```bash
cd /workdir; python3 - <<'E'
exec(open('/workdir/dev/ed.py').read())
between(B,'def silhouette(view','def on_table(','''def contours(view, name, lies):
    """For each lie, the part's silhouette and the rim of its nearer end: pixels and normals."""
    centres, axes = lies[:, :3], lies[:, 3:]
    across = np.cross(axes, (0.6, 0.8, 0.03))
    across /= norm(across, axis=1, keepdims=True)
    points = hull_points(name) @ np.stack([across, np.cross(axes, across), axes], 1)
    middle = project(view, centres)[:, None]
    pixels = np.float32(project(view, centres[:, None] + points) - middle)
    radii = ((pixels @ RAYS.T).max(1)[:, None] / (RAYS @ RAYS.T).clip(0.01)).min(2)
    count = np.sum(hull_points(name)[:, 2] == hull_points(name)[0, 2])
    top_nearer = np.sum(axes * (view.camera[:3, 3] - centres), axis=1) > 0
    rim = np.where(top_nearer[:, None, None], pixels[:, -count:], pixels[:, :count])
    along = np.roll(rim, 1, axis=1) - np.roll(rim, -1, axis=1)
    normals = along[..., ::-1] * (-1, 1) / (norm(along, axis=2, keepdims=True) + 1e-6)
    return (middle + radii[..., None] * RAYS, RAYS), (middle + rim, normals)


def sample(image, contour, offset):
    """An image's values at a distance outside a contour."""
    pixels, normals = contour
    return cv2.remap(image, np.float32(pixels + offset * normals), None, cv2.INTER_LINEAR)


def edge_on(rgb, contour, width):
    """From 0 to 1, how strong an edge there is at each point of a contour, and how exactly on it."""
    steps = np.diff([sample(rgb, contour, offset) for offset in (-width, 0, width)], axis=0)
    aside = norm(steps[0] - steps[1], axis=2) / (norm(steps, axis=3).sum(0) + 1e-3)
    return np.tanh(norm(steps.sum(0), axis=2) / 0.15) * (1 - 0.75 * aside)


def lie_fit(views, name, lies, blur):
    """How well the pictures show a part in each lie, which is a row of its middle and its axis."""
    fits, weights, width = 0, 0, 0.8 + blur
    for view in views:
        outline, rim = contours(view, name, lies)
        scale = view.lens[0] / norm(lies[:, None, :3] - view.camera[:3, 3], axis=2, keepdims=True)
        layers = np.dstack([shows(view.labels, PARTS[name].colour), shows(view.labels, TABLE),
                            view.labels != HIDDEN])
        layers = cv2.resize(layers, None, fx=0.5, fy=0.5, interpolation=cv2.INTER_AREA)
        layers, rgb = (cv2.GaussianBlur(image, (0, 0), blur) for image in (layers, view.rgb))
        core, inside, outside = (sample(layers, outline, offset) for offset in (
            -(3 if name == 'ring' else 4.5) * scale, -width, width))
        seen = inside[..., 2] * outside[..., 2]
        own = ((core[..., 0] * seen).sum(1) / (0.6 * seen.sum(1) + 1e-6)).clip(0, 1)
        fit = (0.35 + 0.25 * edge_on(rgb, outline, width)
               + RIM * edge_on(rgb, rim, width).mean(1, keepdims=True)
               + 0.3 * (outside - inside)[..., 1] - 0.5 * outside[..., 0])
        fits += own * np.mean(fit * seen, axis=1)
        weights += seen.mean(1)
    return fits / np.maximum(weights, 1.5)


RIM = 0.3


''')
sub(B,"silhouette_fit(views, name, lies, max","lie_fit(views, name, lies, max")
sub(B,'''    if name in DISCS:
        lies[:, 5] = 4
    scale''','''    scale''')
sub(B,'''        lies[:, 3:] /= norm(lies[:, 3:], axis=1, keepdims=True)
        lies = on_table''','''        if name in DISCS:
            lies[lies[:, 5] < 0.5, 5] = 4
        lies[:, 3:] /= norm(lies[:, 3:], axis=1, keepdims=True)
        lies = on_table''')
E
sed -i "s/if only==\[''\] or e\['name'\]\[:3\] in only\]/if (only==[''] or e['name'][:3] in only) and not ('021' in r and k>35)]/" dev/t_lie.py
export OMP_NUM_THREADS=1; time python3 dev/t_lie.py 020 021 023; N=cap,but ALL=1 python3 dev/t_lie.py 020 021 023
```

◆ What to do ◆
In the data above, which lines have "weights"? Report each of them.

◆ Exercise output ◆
    fits, weights, width = 0, 0, 0.8 + blur
        weights += seen.mean(1)
    return fits / np.maximum(weights, 1.5)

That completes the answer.